The draft state budget and state funds for 2024, as well as the year-on-year evolution of public finances, is influenced by several important factors. First, a number of one-off measures primarily related to energy prices will end. At the same time, a set of measures of the consolidation package, which brings changes to more than 60 legal norms, will enter into force. The impact of the end of the one-off measures and the consolidation package on the balance is more than 2 percentage points for 2024. In the opposite direction will be an increase in mandatory spending, including defence spending, and an increase in infrastructure investment.

The result of the public finances of the Czech Republic is primarily determined by the performance of the state budget. This reflects both the estimated result for this year of -3.6% of GDP and the expected year-on-year improvement of 1.4 percentage points to −2.2% of GDP for 2024. The expenditure frameworks for 2024 allowed the government to draft the state budget and state funds with a total deficit of CZK 270 billion. This space was used for a deficit of CZK 252 billion for the state budget and CZK 18 billion for the State Transport Infrastructure Fund. The deficits will also be reflected in the level of debt, which could increase by almost another 2 percentage points during 2023 and 2024, and by the end of 2026 the debt should reach around 47% of GDP.

Fiscal policy should be restrictive in subsequent years. The structural deficit of 2.5 % of GDP for this year is in line with the fiscal rule set by the Act on Budgetary Responsibility Rules. Over the next three years (until 2026), the structural deficit should gradually decline to a maximum of 1.75% of GDP according to the set trajectory. The current forecast projects the structural deficit in 2026 to be just below this value.

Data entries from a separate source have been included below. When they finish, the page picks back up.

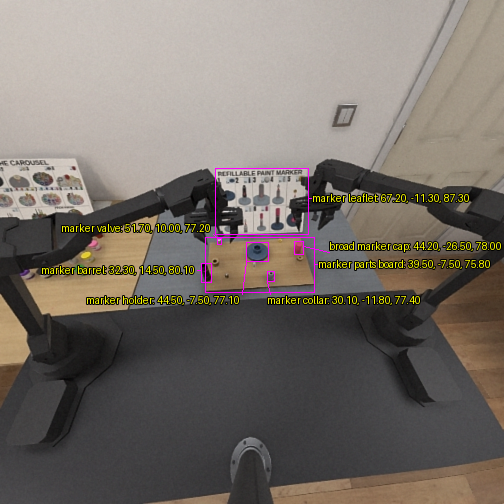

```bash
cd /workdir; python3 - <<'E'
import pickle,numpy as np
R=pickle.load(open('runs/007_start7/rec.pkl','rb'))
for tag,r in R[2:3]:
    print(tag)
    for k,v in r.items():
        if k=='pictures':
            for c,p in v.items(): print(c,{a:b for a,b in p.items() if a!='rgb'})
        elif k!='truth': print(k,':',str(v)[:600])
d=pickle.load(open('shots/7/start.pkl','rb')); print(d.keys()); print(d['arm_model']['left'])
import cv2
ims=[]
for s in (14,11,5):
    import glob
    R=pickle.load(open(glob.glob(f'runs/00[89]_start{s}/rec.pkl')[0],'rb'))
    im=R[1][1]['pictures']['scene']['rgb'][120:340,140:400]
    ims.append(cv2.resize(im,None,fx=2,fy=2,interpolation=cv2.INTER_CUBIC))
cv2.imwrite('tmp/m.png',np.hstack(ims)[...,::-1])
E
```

The issue of long-term financial sustainability of social systems has not been resolved. This is also negatively affected by the deterioration of public finances after 2019. The latest projections of pension expenditure confirm previous trends of negative developments in the pension account balance from the end of the current decade. This trend will then be accelerated by the de facto capping of the retirement age at 65 taking place during the 2030s. Tightening of early retirement and the limitation of indexation will reduce the financial imbalance, but the potential linking of the retirement age to life expectancy would reduce the pension deficit by more than 40% at the end of the projection horizon.

The government’s efforts to improve public finances in the form of the consolidation package are the subject of this year’s thematic chapter. The first part of the chapter provides an overview of approaches to public finance consolidation, in particular the factors that have the potential to influence the success of the process.

Next, we present the content of the package and its most important measures. We also link these to the recommendations that are consistently made to the Czech Republic by international and supranational institutions, particularly regrarding tax mix adjustment. This applies not only to excises, but especially to property taxes. However, the most significant revenue item is the 2 percentage point increase in the corporate income tax rate. In the case of a relatively lower rate, an increase in this tax is recommended by research studies as one of the least damaging revenue measures. The expenditure side of the package is primarily characterised by a decrease in subsidies, cuts in salaries and in operating costs of all ministries.

The last section quantifies the impact of the package. In terms of the volume of consolidation measures, the macroeconomic impacts on the performance of the Czech economy are not significant. Its timing in a period of renewed economic recovery, improved economic sentiment and lower uncertainties helps to fulfil the assumptions for the successful implementation of the consolidation, whose accompanying effect should be an anti-inflationary market effect.